増補・近代の呪い* 渡辺京二 平凡社ライブラリー 2023
 初版は2013年で、この増補版には、2014年にスタジオジブリで行われたインタビュー「近代のめぐみ」が追加で収められている。渡辺さんの名著「逝きし世の面影に記録されいる外国人の眼を通して捉えられた江戸庶民の「幸福感」は、明治政府の自己正当化のもとで無視され、戦後のマルクス主義的歴史観においても無視されてきた。そのような歴史観への抵抗(という言葉は使ってないけど)であった。
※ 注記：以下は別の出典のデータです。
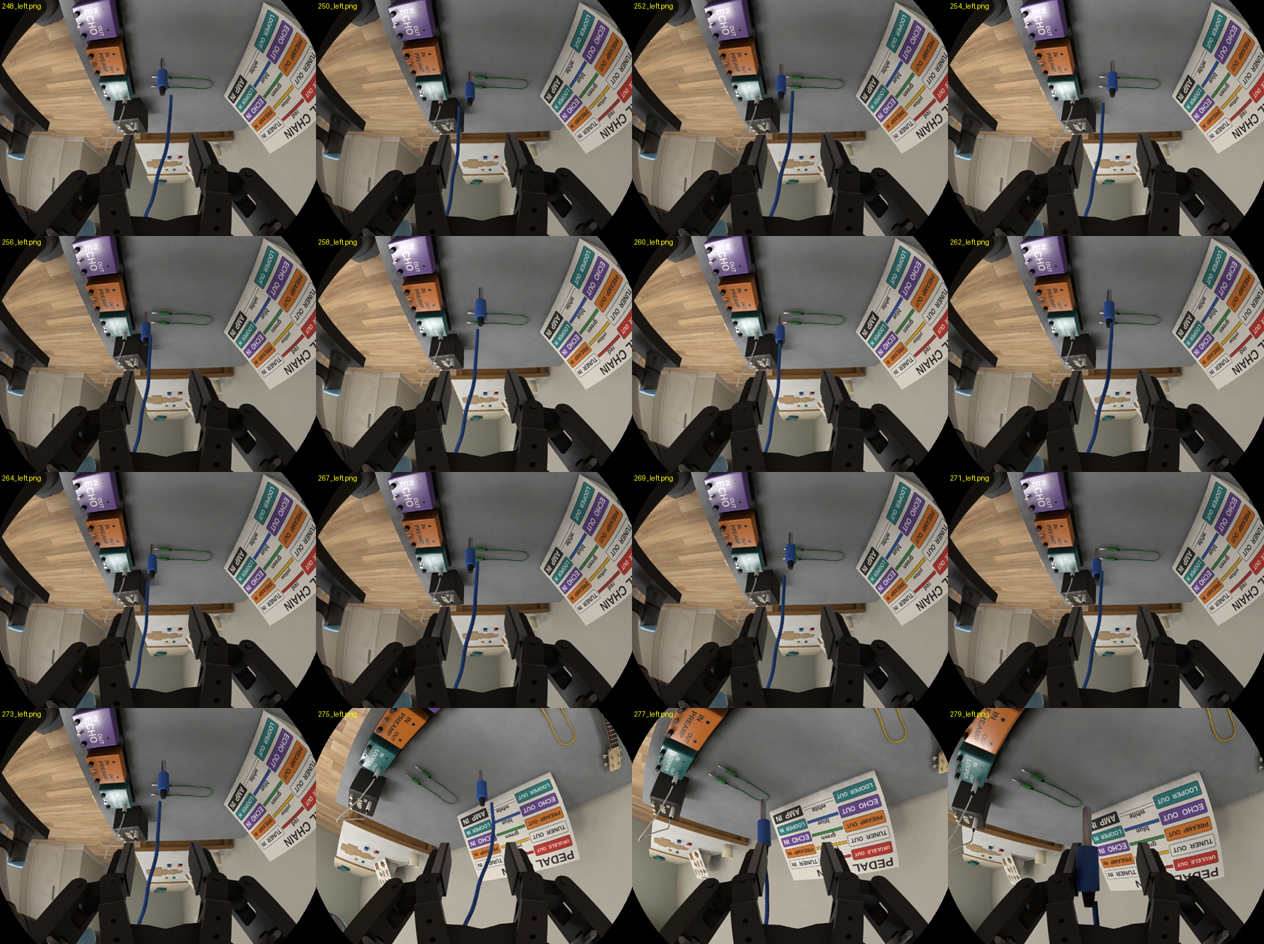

僕らがやってる身体教育と呼んでいるものも、前近代あるいは近世を生きた庶民の身体を追体験することで、国民国家的身体、消費社会的身体に抗おうとする試みなのかもしれない。

「日本語」の文学が生まれた場所* 黒川創 図書出版みぎわ 2023
 黒川創の『「日本語」の文学が生まれた場所』を読み進めていくうちに、著者の視点が形成されてきた水源に「思想の科学」があることを知り腑に落ちるものがあった。男たちが漢文から口語文への移行に四苦八苦していた時期、鷗外の妻、森シゲは、軽々と言文一致の世界に入っていったなどという逸話は興味深い。漢文世界から口語文世界へ、日本のみならず、朝鮮、中国、台湾でも同様の試みが、相互に影響を与えながら〜人の行き来も多かったわけだ〜行われていたのだ。

地図と拳* 小川哲 集英社 2022
 600頁を超える長編、#地図と拳 読了。人工国家であった満州国を描くのに「建築」「地図」といった工学の知見を織り込むことで、虚構国家がリアルに立ち上がってくる。直木賞作品だった。